I told a friend some of this during a lunch in Lagos—not the parts about
myself, just about the bodies and the curfews and the ritual kidnappings
they called Otokoto and the time they burnt down the mosque and killed
every Muslim person they could find, murdering three hundred Northerners
in the two days after the lorries arrived with the bodies from Kaduna, when
we got five days off from school and stayed at home and saw the ashes in
front of the Customs House. I told her how a classmate had joked with me
then that I should be careful. “You know you resemble a Northerner,” he
said. I told her about the rumors of a Muslim man who could pass for Igbo,
and so when they came for him, he joined the mob and killed his own
people to stay alive, to prove he was one of us.

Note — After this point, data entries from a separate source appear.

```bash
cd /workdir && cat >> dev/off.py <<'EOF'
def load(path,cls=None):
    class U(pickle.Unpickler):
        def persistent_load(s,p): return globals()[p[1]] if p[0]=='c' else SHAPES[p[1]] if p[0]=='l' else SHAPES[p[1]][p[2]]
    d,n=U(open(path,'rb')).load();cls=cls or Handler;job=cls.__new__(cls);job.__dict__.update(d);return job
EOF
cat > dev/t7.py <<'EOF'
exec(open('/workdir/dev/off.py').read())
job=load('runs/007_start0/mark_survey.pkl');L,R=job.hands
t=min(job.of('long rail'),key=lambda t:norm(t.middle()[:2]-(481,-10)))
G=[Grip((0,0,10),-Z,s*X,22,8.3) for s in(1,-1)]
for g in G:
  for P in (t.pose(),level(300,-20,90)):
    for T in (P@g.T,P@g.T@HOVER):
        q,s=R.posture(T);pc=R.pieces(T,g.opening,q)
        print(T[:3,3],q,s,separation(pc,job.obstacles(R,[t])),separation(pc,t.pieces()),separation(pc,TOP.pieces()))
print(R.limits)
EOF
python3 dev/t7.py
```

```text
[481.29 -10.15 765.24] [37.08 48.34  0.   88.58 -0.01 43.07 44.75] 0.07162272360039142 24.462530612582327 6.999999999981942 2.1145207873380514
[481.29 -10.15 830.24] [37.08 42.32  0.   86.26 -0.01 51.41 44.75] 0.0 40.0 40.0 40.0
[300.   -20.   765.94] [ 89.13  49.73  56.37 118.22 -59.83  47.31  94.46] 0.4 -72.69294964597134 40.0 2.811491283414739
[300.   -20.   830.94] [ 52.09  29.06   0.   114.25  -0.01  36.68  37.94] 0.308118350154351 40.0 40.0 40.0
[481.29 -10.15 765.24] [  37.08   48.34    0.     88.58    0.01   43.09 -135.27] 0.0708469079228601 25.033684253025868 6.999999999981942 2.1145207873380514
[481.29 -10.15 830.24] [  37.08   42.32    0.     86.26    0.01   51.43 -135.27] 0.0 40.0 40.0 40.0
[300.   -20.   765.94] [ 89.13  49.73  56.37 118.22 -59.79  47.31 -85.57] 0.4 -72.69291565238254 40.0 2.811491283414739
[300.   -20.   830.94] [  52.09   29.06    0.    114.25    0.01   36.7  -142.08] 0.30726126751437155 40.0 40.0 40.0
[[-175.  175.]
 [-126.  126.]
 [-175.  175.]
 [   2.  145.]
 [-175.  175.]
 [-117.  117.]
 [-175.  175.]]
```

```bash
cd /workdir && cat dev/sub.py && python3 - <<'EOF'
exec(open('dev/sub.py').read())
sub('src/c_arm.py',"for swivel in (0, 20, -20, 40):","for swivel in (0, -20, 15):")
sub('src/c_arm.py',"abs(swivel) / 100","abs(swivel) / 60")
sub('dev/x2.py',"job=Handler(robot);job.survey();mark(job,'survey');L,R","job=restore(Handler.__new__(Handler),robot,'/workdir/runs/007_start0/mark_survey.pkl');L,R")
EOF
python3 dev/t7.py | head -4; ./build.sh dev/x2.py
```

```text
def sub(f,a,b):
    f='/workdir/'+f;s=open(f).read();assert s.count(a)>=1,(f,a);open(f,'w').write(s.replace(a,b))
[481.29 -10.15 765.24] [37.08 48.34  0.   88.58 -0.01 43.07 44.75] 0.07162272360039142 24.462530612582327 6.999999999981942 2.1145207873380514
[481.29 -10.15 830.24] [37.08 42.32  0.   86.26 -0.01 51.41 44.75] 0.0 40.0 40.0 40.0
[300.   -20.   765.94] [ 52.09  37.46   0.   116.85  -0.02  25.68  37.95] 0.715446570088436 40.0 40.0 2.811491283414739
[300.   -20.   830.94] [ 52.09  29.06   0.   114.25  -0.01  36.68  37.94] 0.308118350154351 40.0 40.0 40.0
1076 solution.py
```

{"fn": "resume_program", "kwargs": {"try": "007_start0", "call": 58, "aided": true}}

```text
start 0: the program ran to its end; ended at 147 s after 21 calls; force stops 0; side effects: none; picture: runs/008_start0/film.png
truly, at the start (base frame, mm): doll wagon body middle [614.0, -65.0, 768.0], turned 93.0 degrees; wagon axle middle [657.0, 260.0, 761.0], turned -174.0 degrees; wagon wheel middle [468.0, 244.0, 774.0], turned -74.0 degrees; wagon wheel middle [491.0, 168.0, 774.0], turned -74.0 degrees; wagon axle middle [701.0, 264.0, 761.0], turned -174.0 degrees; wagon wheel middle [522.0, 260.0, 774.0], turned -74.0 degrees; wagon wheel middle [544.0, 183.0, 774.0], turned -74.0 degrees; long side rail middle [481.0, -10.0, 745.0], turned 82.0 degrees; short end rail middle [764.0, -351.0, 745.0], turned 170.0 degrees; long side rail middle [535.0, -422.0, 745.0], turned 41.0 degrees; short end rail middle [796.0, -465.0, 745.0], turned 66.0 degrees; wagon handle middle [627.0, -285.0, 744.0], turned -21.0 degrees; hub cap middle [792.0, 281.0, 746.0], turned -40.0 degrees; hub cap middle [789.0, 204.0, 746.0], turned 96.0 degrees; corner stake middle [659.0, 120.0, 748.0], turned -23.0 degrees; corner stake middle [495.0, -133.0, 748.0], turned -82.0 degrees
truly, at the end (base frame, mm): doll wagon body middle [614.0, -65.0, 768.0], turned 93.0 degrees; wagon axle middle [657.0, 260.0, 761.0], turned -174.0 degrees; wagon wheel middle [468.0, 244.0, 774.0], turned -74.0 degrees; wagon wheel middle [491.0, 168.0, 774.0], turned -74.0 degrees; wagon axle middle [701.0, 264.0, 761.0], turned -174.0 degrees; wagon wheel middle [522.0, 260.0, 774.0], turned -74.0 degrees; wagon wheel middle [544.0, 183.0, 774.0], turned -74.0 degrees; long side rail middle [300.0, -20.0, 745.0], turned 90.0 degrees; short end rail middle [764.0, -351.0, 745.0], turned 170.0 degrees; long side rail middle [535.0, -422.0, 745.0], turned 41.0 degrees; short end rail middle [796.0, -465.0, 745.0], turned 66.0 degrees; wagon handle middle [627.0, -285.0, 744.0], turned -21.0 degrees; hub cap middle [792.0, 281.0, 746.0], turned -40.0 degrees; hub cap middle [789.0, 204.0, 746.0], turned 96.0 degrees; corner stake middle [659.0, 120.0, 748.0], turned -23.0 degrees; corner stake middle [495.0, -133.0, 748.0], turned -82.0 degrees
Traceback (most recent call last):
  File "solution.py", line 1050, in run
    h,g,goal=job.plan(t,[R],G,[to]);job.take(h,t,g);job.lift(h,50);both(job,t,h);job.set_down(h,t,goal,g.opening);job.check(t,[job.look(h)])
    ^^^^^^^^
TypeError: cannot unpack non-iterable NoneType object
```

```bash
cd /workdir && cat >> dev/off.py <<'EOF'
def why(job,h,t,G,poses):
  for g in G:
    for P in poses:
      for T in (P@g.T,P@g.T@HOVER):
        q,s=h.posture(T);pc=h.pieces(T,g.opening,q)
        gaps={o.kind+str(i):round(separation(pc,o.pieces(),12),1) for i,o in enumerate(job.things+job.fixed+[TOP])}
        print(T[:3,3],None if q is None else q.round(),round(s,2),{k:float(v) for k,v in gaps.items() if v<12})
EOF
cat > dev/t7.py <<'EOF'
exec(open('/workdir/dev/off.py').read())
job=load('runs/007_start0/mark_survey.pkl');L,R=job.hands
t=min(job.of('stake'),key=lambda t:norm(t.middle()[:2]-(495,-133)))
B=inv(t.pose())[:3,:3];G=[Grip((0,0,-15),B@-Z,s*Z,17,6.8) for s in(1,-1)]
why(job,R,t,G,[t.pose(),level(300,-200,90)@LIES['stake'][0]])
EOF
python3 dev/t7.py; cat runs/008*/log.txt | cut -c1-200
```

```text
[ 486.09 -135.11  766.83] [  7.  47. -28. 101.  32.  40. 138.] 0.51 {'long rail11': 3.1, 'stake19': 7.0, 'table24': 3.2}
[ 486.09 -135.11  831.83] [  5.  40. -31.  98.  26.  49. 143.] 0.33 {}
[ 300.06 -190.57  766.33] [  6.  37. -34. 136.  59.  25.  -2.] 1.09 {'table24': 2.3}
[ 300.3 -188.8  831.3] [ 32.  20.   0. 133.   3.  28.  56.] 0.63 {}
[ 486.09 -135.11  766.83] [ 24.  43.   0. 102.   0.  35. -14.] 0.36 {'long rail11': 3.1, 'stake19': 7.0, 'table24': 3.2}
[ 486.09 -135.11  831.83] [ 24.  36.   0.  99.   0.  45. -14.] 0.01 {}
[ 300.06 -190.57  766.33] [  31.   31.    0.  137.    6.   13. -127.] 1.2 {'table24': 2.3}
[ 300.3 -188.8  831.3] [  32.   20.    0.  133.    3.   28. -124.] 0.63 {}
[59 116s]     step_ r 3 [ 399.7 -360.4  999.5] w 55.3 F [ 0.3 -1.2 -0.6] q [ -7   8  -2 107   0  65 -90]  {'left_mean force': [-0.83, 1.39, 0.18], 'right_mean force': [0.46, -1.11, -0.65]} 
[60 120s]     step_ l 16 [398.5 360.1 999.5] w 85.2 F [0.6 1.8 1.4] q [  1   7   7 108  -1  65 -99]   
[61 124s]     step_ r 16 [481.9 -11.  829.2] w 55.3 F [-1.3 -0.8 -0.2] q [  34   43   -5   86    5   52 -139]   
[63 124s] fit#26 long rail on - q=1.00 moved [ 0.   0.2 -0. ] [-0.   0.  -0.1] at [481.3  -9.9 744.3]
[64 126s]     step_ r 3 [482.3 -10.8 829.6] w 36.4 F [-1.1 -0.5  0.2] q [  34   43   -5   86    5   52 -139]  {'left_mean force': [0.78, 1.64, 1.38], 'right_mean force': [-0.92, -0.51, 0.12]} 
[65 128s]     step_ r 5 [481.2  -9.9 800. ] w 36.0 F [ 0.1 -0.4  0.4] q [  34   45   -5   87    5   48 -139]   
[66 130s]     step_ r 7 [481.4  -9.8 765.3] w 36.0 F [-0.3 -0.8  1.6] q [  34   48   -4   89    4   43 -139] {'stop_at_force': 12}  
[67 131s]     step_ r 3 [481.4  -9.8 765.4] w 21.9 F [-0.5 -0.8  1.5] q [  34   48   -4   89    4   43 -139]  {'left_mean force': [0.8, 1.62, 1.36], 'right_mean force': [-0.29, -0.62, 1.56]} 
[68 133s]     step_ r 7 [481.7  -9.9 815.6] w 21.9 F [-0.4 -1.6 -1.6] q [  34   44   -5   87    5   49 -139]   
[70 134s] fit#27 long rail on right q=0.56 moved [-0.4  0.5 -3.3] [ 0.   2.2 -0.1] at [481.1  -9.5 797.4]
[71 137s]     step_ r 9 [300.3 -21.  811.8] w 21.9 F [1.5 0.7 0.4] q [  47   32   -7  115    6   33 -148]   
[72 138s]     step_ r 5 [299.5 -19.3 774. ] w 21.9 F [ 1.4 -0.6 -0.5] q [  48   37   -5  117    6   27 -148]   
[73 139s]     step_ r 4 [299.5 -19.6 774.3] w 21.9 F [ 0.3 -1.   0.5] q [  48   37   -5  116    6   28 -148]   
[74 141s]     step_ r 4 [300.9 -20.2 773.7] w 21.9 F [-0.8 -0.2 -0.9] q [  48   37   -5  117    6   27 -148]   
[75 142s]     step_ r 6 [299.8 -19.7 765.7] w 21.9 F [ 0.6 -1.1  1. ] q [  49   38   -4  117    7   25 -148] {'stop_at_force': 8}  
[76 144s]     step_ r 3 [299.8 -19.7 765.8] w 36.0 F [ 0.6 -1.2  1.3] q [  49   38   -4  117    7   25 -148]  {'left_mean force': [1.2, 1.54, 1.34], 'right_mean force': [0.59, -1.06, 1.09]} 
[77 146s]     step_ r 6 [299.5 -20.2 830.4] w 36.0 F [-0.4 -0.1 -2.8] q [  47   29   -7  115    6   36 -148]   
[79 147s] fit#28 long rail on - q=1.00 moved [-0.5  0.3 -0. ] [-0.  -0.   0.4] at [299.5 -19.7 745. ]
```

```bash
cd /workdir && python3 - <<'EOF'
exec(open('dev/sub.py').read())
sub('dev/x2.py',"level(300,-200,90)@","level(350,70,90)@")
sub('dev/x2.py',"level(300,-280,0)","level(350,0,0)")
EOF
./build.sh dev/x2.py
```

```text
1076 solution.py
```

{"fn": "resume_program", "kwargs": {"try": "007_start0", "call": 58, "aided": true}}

I told her about the woman
next door, whose gateman was a shoemaker from the North, how she hid
him and his five-year-old son in their boysquarters. When the child heard
the noise in the street, he tried to run out to see what it was, but she caught
him and beat him and sent him back. He was five. We shared an avocado
tree with their compound.
We were sitting in Freedom Park when I said these things, and my friend
stared at me the whole time, horrified. “You’re making that up,” she said.
“Are you serious?”
“It was Aba in the nineties,” I reminded her. “I thought everyone in
Nigeria grew up like this.” I hadn’t expected her to be surprised. She was
Nigerian too, after all, and older than me. Surely, she’d seen worse things.
“No, everyone did not grow up like that!” She was agitated. “Why don’t
you write about this?”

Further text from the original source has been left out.